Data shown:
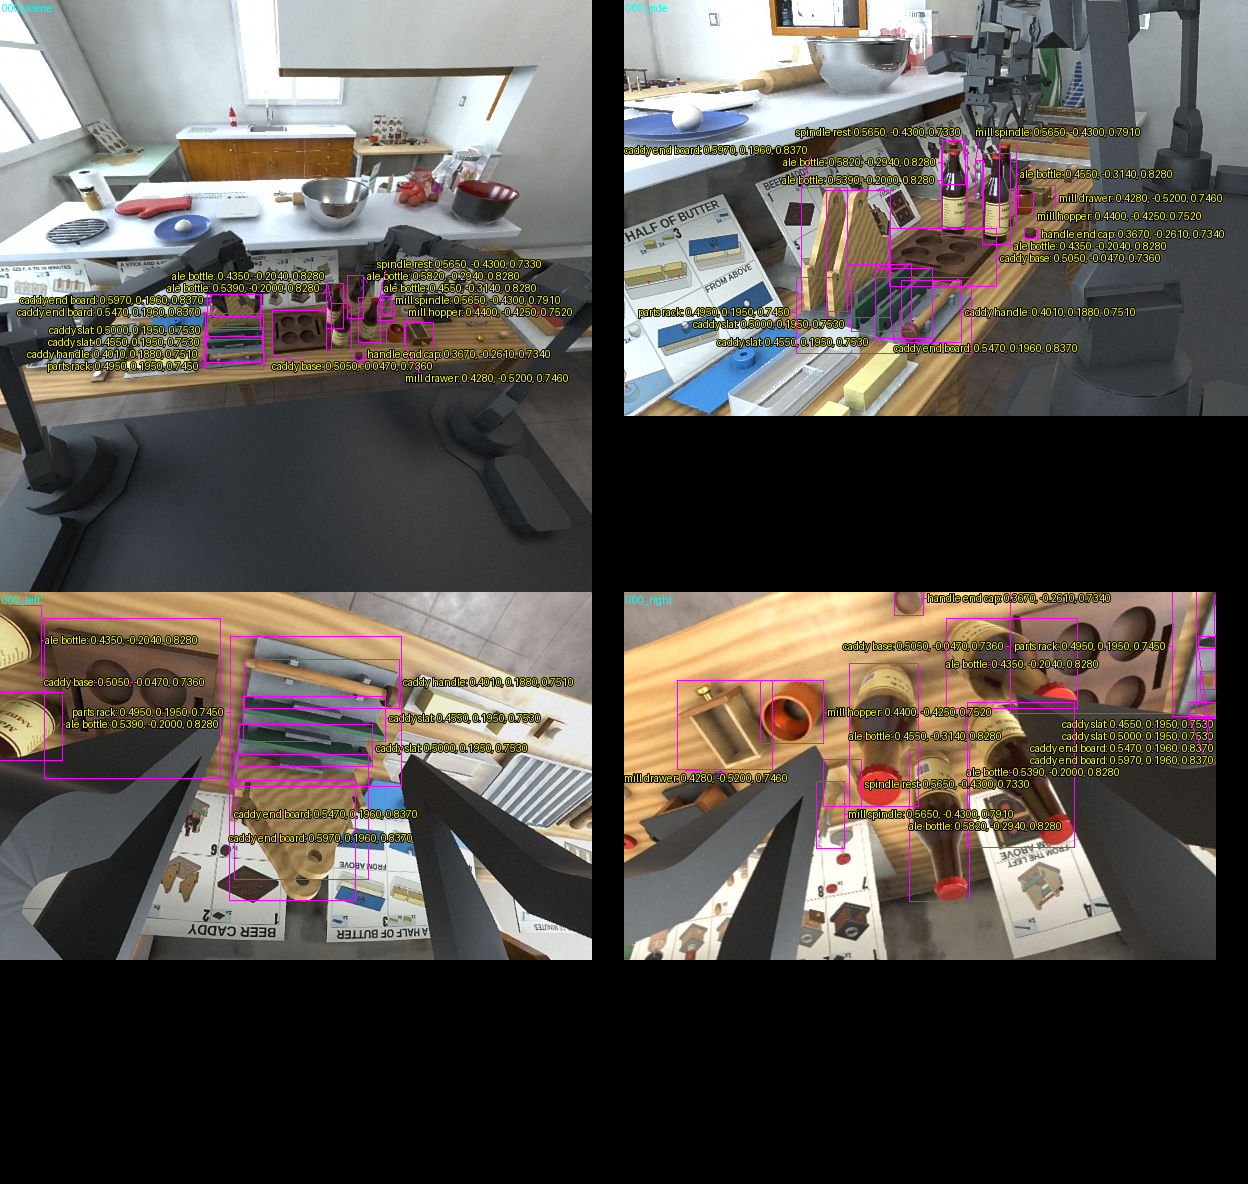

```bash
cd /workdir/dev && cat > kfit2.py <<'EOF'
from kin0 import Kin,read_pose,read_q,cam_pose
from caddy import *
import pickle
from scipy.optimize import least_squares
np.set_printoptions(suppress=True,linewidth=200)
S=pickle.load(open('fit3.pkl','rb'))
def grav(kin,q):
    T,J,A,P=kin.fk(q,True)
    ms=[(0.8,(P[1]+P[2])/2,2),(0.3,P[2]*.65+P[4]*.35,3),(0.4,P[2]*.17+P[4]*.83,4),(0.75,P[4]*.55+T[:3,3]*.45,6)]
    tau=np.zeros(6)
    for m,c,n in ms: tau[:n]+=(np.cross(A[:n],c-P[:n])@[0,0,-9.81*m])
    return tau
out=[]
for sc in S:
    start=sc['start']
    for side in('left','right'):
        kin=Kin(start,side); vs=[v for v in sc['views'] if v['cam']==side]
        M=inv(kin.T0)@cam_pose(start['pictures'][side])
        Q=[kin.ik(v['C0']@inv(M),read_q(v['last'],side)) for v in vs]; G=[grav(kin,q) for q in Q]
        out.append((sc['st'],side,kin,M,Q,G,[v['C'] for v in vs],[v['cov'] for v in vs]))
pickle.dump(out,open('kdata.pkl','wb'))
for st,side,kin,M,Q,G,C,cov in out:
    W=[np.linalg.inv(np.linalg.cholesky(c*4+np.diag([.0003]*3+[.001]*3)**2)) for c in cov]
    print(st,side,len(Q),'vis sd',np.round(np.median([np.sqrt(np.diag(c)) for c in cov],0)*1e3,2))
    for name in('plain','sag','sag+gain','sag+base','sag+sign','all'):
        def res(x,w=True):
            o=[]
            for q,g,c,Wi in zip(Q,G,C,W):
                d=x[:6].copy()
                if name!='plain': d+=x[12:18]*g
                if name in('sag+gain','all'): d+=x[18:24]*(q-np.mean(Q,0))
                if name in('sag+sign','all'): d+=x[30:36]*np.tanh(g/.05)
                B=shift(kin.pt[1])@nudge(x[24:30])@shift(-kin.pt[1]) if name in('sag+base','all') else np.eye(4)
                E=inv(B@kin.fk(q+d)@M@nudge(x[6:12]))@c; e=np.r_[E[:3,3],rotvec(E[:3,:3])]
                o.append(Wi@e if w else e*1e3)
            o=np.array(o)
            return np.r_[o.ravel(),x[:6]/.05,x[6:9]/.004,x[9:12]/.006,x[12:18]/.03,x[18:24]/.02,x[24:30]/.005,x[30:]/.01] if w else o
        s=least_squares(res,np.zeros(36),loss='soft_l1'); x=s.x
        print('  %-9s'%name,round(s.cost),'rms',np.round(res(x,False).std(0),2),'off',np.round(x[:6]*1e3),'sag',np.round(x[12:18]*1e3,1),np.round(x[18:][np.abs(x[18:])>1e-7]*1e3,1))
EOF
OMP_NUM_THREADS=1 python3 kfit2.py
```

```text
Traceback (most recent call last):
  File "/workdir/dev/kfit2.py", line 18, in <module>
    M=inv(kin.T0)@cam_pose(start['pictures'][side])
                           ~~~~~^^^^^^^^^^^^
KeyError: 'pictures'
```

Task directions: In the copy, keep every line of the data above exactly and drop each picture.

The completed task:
```bash
cd /workdir/dev && cat > kfit2.py <<'EOF'
from kin0 import Kin,read_pose,read_q,cam_pose
from caddy import *
import pickle
from scipy.optimize import least_squares
np.set_printoptions(suppress=True,linewidth=200)
S=pickle.load(open('fit3.pkl','rb'))
def grav(kin,q):
    T,J,A,P=kin.fk(q,True)
    ms=[(0.8,(P[1]+P[2])/2,2),(0.3,P[2]*.65+P[4]*.35,3),(0.4,P[2]*.17+P[4]*.83,4),(0.75,P[4]*.55+T[:3,3]*.45,6)]
    tau=np.zeros(6)
    for m,c,n in ms: tau[:n]+=(np.cross(A[:n],c-P[:n])@[0,0,-9.81*m])
    return tau
out=[]
for sc in S:
    start=sc['start']
    for side in('left','right'):
        kin=Kin(start,side); vs=[v for v in sc['views'] if v['cam']==side]
        M=inv(kin.T0)@cam_pose(start['pictures'][side])
        Q=[kin.ik(v['C0']@inv(M),read_q(v['last'],side)) for v in vs]; G=[grav(kin,q) for q in Q]
        out.append((sc['st'],side,kin,M,Q,G,[v['C'] for v in vs],[v['cov'] for v in vs]))
pickle.dump(out,open('kdata.pkl','wb'))
for st,side,kin,M,Q,G,C,cov in out:
    W=[np.linalg.inv(np.linalg.cholesky(c*4+np.diag([.0003]*3+[.001]*3)**2)) for c in cov]
    print(st,side,len(Q),'vis sd',np.round(np.median([np.sqrt(np.diag(c)) for c in cov],0)*1e3,2))
    for name in('plain','sag','sag+gain','sag+base','sag+sign','all'):
        def res(x,w=True):
            o=[]
            for q,g,c,Wi in zip(Q,G,C,W):
                d=x[:6].copy()
                if name!='plain': d+=x[12:18]*g
                if name in('sag+gain','all'): d+=x[18:24]*(q-np.mean(Q,0))
                if name in('sag+sign','all'): d+=x[30:36]*np.tanh(g/.05)
                B=shift(kin.pt[1])@nudge(x[24:30])@shift(-kin.pt[1]) if name in('sag+base','all') else np.eye(4)
                E=inv(B@kin.fk(q+d)@M@nudge(x[6:12]))@c; e=np.r_[E[:3,3],rotvec(E[:3,:3])]
                o.append(Wi@e if w else e*1e3)
            o=np.array(o)
            return np.r_[o.ravel(),x[:6]/.05,x[6:9]/.004,x[9:12]/.006,x[12:18]/.03,x[18:24]/.02,x[24:30]/.005,x[30:]/.01] if w else o
        s=least_squares(res,np.zeros(36),loss='soft_l1'); x=s.x
        print('  %-9s'%name,round(s.cost),'rms',np.round(res(x,False).std(0),2),'off',np.round(x[:6]*1e3),'sag',np.round(x[12:18]*1e3,1),np.round(x[18:][np.abs(x[18:])>1e-7]*1e3,1))
EOF
OMP_NUM_THREADS=1 python3 kfit2.py
```

```text
Traceback (most recent call last):
  File "/workdir/dev/kfit2.py", line 18, in <module>
    M=inv(kin.T0)@cam_pose(start['pictures'][side])
                           ~~~~~^^^^^^^^^^^^
KeyError: 'pictures'
```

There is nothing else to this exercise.